An article from the UK Guardian by Dr Patrick Degenaar, explores the unique possibilities for a new, modified – and even enhanced – form of vision.
"The purpose of retinal prosthetics is to restore sight to patients who have a degenerative condition called retinitis pigmentosa, which affects one in 3,500 people. In the condition, the retina's light-sensing cells – rods and cones – become inactive and eventually die. Symptoms start with night blindness and worsening tunnel vision, but eventually there is a total loss of sight.
Optogenetics, an exciting new gene therapy technique… last year was hailed as Method of the Year by the journal Nature. Invented in the lab of Ernst Bambergat the Max Planck Institute in Frankfurt eight years ago, the technique uses gene therapy to sensitise nerve cells to particular colours of light. Intense pulses of this wavelength of light make the photosensitised nerve cells fire. (Neurologists call each firing of a nerve an "action potential" – the currency of information in the nervous system.)
So in optogenetic retinal prosthetics, rather than performing highly complex surgery to implant electrodes into a patient's retina, a solution of a special virus would simply be injected to introduce new genes into the nerve cells. The patient would then wear a headset that records and interprets the visual scene and sends coded pulses of light to the retina. As a single pulse of light can generate a single action potential, the information encoded from the visual scene can be much more in tune with the neural song expected by the visual cortex."
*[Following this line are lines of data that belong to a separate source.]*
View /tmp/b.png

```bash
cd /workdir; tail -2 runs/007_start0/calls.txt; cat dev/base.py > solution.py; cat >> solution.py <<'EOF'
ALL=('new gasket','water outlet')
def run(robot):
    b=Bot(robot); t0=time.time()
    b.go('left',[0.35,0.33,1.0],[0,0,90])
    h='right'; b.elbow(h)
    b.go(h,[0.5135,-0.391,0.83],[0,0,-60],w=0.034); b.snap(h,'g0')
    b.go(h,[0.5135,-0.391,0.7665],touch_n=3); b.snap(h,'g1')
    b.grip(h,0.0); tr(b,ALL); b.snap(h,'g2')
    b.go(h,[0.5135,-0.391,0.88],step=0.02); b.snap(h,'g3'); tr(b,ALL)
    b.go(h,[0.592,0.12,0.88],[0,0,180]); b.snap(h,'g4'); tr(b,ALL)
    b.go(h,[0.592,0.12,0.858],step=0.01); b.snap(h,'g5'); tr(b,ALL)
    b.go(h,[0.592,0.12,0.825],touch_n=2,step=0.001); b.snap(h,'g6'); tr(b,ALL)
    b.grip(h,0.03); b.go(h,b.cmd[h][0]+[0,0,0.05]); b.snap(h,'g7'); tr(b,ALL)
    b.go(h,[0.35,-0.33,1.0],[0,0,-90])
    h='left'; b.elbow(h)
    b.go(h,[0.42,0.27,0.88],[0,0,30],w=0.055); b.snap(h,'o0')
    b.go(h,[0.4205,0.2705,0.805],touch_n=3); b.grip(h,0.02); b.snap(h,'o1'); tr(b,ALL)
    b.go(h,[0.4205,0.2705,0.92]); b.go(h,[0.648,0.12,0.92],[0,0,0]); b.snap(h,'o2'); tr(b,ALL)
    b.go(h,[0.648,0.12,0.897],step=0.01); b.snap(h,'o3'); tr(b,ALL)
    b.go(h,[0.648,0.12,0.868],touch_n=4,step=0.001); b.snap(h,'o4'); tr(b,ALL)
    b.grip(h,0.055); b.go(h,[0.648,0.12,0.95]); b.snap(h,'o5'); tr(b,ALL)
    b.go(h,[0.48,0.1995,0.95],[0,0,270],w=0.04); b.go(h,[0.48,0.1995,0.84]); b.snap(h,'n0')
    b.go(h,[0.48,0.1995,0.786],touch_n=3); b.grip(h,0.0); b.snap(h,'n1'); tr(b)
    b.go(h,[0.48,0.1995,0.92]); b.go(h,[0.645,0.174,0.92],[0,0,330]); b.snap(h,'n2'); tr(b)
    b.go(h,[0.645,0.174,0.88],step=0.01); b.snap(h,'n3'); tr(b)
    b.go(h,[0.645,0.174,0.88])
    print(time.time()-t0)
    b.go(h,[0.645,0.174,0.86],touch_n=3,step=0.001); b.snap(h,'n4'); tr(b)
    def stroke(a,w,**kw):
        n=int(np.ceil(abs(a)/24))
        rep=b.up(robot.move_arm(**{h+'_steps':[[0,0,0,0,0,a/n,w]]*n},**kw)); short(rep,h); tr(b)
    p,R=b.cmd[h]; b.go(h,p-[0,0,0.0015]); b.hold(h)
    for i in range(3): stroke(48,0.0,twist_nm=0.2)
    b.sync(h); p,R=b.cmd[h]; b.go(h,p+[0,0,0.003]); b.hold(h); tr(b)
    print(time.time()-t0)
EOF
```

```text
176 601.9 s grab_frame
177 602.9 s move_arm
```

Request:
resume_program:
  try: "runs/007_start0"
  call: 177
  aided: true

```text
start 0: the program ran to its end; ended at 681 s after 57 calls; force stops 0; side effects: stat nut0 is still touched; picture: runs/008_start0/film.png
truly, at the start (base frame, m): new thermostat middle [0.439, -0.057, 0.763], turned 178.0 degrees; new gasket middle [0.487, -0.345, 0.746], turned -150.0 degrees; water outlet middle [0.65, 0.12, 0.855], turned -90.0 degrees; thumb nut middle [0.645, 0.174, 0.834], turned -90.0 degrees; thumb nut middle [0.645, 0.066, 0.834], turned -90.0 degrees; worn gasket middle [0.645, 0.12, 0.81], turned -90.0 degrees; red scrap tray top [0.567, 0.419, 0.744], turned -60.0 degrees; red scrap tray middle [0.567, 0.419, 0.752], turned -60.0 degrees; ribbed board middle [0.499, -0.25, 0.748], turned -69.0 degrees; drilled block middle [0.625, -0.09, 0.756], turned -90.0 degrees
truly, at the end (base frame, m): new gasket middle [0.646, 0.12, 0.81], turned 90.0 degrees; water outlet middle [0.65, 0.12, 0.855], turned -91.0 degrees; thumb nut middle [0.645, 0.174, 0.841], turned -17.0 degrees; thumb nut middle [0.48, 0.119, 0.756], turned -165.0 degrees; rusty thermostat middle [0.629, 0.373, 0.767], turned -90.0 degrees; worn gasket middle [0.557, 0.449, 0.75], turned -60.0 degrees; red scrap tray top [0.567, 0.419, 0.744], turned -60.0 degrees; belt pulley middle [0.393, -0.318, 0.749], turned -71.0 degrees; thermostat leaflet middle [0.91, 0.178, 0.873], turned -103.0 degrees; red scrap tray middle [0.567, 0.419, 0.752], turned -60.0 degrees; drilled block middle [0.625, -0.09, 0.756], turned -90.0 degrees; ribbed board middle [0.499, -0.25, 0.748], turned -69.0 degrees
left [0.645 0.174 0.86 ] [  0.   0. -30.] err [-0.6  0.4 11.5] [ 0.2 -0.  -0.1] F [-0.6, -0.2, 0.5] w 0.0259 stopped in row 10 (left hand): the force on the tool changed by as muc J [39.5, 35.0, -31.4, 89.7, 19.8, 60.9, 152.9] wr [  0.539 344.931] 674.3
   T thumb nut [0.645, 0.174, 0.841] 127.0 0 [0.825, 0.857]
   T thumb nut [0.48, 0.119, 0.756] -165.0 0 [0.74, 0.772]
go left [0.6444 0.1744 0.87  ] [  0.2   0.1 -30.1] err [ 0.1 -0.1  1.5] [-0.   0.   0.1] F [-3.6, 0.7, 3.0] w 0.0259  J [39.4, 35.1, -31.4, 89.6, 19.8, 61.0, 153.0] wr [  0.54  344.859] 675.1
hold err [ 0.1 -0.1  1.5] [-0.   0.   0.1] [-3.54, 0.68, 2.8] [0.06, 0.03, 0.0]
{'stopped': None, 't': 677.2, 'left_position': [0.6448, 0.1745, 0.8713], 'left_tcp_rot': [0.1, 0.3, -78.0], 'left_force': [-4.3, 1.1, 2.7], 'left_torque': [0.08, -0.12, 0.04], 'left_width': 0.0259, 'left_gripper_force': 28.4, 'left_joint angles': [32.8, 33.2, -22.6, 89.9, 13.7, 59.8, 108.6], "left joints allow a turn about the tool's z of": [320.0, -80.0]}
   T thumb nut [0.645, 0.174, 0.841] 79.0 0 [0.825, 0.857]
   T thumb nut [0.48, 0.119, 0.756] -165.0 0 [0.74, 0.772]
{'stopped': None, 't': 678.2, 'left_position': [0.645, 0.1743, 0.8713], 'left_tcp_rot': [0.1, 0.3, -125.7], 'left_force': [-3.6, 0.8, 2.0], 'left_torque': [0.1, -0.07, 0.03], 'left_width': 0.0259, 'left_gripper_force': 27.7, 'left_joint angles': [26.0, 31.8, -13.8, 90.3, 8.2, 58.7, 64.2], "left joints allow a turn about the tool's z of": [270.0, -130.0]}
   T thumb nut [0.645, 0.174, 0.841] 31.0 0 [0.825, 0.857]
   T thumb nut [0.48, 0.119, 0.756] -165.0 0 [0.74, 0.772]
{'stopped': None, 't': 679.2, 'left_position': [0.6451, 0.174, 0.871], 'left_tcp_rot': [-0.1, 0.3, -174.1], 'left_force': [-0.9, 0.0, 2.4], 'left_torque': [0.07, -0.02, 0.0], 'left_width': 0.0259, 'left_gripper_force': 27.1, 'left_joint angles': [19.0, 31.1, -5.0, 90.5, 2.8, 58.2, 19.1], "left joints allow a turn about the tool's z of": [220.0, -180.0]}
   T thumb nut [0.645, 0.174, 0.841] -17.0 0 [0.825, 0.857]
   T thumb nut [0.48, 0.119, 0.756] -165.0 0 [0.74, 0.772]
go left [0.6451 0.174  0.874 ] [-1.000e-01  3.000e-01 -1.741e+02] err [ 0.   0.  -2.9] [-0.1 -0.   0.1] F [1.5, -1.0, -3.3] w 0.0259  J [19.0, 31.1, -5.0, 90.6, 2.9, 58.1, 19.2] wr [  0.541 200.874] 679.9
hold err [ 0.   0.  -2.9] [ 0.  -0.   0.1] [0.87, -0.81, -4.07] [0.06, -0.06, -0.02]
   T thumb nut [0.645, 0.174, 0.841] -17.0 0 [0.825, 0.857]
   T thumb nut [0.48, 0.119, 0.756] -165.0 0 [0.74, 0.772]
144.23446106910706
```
"Even if resolution is low, the prosthesis could allow users to experience the visual world in wavelengths beyond those perceptible to normal-sighted humans. For example the eye absorbs ultraviolet light before it reaches the retina, and nature finds it difficult to make infrared light receptors. Such constraints do not affect modern camera technology.
This "multi-spectral imaging" could be used for purely pragmatic purposes, such as telling at a glance whether an object is too hot to touch. Alternatively, it could create a certain visual poetry by allowing us to experience a flower in all its ultraviolet glory – as seen by honey bees.
By exploring these possibilities in our research, it may be possible to improve the experience of the patients who will eventually wear these prostheses, allowing them to enjoy some of the benefits of the new field of augmented reality."